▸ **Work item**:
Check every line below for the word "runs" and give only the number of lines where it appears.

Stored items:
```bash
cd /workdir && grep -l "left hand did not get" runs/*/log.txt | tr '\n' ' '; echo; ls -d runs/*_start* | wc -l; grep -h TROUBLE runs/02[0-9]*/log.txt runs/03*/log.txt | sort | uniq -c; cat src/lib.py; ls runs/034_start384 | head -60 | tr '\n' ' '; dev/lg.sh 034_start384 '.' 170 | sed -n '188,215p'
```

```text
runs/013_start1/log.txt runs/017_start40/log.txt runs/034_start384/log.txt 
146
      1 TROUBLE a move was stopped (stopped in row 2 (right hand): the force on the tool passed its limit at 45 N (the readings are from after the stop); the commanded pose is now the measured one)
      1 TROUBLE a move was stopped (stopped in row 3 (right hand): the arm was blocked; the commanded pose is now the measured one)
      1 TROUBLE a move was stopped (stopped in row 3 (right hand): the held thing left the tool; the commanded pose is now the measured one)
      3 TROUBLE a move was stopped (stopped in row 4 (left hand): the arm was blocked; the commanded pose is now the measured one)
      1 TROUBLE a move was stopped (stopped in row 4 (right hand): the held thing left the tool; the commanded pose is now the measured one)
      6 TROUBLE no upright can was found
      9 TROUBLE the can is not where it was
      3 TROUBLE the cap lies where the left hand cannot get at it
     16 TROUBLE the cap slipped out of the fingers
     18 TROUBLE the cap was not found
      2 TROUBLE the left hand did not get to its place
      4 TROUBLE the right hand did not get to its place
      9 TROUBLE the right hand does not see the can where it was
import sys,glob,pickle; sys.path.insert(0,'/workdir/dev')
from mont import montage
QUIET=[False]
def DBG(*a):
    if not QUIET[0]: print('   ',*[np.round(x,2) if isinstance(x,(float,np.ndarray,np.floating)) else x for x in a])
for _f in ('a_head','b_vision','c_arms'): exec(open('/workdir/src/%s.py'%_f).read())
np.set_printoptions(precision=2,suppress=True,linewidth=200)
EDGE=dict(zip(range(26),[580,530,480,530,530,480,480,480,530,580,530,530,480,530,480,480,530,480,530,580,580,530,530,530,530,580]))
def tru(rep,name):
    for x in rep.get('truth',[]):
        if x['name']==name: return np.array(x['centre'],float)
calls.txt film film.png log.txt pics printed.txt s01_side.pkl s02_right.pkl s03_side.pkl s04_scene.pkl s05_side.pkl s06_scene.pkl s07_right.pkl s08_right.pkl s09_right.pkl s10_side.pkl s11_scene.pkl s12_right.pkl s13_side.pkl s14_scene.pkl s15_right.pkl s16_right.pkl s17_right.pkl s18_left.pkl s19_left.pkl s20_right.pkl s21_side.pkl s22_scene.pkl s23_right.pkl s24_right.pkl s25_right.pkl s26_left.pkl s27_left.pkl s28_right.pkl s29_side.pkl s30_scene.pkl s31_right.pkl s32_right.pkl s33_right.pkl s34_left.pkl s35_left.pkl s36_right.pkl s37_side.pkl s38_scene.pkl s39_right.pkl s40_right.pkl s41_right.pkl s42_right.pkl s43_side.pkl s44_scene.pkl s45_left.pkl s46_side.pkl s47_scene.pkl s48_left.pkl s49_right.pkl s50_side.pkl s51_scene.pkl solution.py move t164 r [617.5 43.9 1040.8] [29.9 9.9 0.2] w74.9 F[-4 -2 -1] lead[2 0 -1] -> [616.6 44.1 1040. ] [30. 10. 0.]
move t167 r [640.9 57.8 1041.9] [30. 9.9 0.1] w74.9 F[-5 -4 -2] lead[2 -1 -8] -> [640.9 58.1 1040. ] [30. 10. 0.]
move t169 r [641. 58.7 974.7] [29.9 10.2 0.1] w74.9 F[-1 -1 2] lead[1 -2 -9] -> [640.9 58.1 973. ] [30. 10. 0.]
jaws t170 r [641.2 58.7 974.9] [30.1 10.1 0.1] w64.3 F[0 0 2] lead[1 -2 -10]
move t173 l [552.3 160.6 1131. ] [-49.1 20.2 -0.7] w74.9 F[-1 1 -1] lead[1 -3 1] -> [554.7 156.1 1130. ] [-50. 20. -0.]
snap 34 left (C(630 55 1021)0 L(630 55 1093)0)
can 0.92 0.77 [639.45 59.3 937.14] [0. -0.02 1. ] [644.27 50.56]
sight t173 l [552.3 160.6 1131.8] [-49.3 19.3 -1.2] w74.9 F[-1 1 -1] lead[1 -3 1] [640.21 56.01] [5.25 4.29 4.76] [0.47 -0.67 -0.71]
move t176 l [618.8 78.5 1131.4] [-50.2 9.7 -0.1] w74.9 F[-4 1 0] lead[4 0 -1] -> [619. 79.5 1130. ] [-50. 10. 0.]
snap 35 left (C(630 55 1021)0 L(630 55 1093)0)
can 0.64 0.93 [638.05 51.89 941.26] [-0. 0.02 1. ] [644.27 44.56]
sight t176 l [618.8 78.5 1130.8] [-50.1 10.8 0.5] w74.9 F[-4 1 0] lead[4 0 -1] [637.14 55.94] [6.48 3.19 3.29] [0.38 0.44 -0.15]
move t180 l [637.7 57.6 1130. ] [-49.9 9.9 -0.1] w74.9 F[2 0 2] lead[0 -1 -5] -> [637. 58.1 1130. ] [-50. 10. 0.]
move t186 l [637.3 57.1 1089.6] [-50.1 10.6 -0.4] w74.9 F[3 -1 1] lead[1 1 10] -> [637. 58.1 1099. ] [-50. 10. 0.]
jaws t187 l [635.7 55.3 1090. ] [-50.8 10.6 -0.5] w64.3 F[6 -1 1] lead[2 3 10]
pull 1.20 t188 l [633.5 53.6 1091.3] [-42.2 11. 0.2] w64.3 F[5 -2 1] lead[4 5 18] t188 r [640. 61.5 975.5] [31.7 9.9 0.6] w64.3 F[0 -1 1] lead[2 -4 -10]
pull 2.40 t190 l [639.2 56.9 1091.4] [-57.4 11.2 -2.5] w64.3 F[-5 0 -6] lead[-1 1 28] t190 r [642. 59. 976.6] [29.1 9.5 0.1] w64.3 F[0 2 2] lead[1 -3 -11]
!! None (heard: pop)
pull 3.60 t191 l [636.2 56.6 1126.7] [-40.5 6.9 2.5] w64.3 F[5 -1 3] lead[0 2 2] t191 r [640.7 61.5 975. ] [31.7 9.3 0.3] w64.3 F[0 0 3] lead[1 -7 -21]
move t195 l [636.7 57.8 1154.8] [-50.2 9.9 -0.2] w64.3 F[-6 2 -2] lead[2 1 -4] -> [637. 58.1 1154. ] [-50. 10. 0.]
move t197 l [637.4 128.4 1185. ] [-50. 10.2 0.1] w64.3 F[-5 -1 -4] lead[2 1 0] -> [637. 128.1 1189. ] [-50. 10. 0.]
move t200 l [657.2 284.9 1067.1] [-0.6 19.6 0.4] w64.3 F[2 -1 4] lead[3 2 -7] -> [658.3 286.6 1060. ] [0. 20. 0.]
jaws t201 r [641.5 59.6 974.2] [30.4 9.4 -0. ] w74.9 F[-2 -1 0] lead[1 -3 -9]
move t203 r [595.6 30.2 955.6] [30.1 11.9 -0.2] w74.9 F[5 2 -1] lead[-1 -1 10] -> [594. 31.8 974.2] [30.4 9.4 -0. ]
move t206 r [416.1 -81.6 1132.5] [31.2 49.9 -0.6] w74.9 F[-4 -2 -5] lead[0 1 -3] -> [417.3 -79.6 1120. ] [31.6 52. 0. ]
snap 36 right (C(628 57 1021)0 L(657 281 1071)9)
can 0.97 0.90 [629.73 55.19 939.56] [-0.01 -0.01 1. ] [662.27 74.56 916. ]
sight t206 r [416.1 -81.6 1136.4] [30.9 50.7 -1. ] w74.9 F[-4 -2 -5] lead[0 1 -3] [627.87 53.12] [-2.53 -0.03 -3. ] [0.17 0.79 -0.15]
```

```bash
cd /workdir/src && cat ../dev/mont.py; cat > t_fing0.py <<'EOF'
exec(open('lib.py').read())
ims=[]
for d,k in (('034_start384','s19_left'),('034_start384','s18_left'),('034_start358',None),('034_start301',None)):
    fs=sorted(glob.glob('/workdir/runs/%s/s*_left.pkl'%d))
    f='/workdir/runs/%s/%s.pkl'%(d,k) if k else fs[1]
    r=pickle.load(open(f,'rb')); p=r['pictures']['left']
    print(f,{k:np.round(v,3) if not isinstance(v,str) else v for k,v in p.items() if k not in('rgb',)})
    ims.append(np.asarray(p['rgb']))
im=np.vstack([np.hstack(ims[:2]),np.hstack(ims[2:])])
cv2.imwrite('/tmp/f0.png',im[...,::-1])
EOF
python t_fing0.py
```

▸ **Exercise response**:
4